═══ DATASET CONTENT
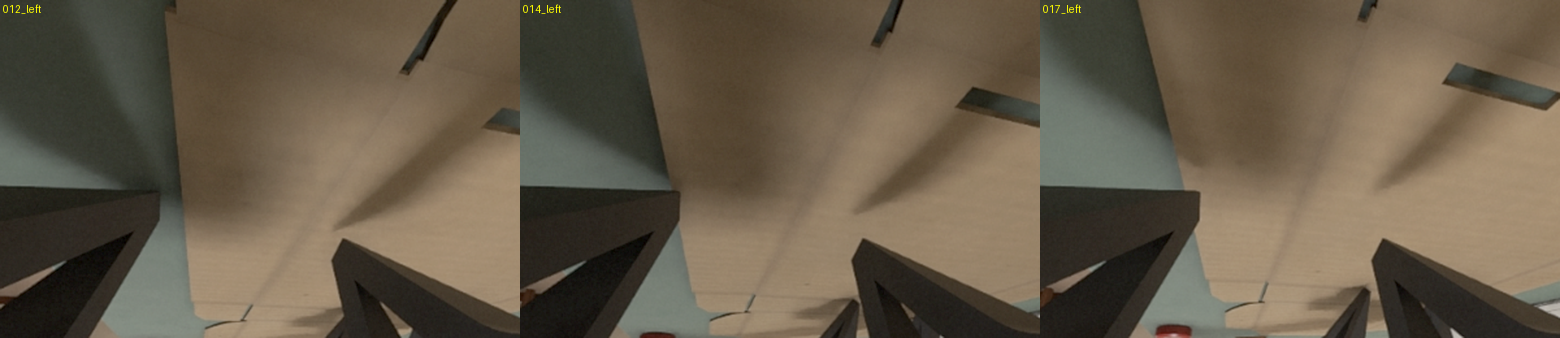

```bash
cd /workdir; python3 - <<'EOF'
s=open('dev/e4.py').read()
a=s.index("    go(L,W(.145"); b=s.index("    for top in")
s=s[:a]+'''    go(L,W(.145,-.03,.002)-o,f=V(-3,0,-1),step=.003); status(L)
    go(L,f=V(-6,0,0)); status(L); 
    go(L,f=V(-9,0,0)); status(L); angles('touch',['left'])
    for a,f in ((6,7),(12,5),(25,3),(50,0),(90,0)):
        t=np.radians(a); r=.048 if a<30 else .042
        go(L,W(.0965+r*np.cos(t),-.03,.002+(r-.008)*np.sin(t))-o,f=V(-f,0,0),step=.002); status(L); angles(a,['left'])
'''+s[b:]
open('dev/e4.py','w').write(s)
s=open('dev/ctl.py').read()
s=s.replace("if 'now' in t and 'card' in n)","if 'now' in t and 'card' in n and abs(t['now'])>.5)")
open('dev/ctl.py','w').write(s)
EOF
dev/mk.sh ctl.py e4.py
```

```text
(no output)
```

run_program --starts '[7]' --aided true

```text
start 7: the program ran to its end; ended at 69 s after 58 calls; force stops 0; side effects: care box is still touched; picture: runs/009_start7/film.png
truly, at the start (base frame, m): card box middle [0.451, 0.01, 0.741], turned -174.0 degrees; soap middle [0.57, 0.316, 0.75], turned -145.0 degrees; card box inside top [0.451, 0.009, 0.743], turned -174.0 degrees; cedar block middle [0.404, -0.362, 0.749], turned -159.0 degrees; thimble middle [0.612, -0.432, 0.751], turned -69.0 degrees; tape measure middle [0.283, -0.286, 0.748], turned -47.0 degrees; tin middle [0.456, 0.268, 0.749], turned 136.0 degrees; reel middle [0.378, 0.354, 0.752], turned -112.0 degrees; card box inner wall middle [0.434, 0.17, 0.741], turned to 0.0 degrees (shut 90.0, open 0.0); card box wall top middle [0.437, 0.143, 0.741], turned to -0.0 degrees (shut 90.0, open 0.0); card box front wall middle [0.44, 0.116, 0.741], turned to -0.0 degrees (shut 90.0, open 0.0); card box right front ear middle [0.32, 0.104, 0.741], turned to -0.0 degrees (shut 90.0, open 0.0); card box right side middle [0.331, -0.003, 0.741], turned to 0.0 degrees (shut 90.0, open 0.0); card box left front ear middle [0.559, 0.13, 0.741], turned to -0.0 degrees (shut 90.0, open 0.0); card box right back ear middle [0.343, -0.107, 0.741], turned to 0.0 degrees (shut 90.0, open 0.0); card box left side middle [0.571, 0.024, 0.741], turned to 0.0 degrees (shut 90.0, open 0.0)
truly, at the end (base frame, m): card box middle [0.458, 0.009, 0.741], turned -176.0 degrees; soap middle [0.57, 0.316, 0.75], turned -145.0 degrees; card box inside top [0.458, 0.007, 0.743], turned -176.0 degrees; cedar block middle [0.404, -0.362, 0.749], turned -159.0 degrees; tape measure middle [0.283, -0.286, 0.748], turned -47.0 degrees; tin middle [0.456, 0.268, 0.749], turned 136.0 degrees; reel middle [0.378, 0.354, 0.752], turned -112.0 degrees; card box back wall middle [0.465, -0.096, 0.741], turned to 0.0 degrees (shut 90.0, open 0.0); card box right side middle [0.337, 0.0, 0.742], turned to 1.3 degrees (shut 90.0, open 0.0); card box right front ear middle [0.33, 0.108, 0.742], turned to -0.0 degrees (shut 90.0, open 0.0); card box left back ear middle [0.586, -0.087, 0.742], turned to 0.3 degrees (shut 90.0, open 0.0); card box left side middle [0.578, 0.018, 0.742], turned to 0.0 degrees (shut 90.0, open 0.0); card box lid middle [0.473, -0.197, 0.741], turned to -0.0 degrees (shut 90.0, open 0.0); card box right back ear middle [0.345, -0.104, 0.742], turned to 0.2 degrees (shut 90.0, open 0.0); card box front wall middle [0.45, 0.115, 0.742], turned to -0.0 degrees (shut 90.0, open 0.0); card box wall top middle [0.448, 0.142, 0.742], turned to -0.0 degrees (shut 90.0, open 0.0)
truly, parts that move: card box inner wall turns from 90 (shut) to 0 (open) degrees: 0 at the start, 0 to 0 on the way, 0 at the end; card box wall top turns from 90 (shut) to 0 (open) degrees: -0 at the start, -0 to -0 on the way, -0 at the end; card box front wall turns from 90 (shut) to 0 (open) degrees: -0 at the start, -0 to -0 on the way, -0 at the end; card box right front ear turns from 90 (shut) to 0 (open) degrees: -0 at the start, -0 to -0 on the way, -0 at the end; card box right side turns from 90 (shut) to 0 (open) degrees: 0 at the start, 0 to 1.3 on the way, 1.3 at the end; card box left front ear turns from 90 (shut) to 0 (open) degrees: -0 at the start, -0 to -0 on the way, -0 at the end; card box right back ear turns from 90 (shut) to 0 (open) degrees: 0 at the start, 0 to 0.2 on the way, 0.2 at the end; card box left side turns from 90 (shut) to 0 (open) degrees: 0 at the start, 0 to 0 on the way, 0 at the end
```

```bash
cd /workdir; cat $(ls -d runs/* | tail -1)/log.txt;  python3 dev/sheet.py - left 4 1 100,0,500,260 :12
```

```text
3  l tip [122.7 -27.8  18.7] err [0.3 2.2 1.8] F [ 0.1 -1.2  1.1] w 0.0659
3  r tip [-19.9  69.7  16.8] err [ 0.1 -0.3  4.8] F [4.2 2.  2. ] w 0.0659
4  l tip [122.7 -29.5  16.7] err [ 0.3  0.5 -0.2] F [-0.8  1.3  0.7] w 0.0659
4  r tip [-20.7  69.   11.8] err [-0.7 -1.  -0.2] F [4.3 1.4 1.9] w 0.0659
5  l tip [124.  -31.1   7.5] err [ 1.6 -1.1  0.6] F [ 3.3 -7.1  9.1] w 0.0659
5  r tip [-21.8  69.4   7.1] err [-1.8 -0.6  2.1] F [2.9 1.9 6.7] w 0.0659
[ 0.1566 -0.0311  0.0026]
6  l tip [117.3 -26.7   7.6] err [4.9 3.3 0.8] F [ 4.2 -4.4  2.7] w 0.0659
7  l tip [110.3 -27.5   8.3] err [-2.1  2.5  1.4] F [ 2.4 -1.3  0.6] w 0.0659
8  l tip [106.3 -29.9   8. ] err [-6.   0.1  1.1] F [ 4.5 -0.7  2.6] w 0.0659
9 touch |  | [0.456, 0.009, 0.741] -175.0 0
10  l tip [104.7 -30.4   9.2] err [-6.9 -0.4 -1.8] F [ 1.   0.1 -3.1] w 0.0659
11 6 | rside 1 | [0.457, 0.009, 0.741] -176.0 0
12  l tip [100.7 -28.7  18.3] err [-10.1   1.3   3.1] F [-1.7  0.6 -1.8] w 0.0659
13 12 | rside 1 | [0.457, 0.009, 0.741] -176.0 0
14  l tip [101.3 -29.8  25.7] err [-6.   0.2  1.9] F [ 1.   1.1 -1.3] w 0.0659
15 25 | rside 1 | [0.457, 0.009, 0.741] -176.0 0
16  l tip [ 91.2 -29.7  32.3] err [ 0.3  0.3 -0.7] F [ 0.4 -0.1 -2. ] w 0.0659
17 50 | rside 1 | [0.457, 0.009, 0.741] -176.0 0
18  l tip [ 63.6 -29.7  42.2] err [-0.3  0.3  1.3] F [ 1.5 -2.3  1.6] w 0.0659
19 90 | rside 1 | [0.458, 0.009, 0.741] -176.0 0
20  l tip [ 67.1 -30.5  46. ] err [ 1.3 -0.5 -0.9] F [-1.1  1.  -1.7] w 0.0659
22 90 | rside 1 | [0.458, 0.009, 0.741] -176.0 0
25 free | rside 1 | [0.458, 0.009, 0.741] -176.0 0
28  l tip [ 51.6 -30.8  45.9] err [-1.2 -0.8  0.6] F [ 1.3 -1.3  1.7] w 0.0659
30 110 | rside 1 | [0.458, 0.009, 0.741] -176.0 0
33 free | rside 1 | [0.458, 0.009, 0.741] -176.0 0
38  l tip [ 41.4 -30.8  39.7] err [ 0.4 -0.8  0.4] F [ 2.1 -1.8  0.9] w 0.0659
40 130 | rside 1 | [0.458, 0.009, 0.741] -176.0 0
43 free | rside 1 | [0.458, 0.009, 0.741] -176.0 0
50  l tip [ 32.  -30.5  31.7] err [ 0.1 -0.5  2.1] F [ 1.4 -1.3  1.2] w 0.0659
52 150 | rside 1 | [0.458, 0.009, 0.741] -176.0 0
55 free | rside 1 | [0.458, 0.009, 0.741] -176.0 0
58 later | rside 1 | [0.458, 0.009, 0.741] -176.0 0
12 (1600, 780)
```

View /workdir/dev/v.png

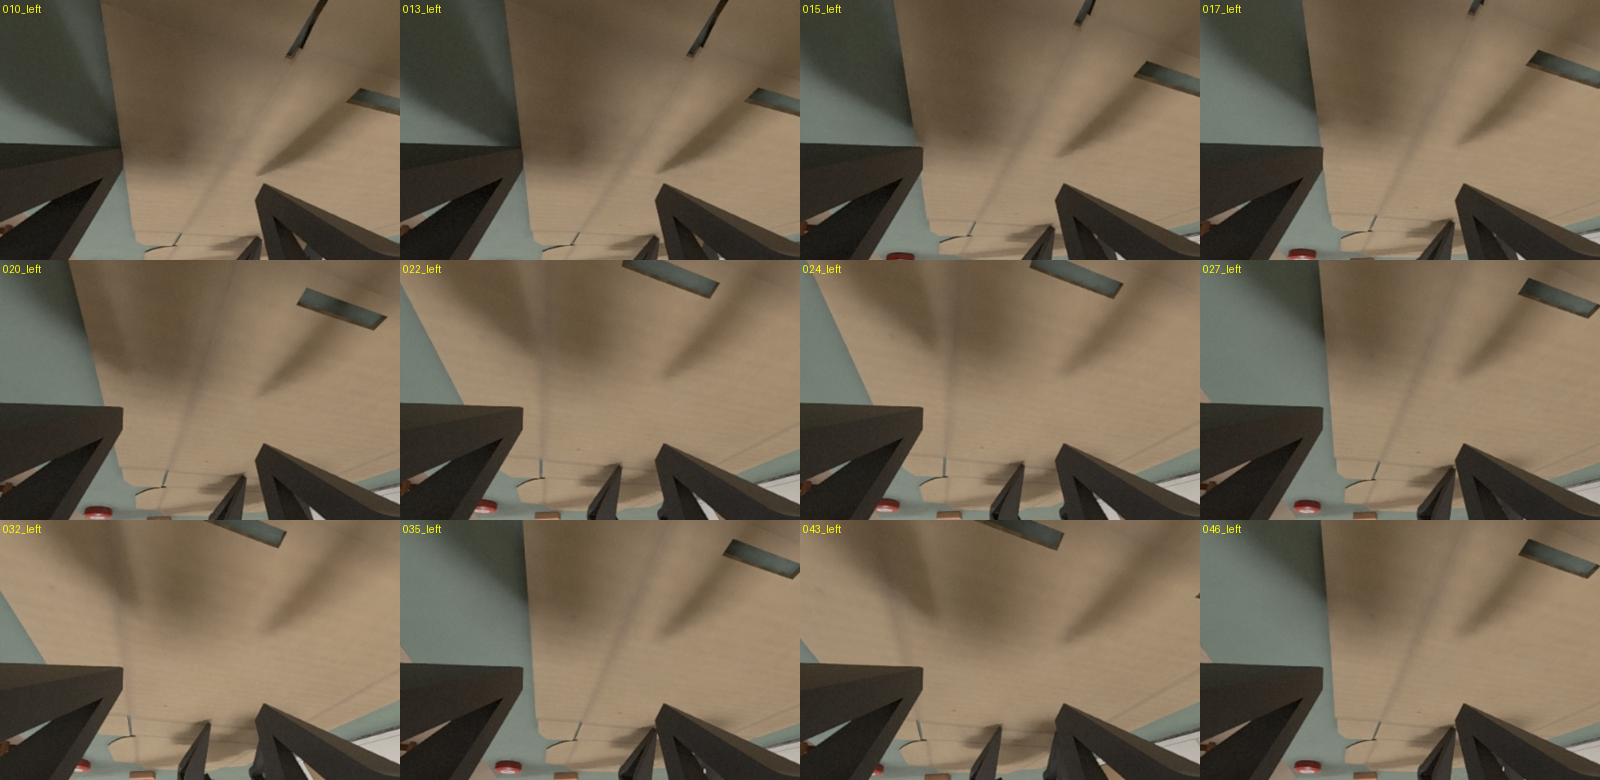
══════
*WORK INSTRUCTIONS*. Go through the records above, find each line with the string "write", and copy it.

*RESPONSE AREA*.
open('dev/e4.py','w').write(s)
open('dev/ctl.py','w').write(s)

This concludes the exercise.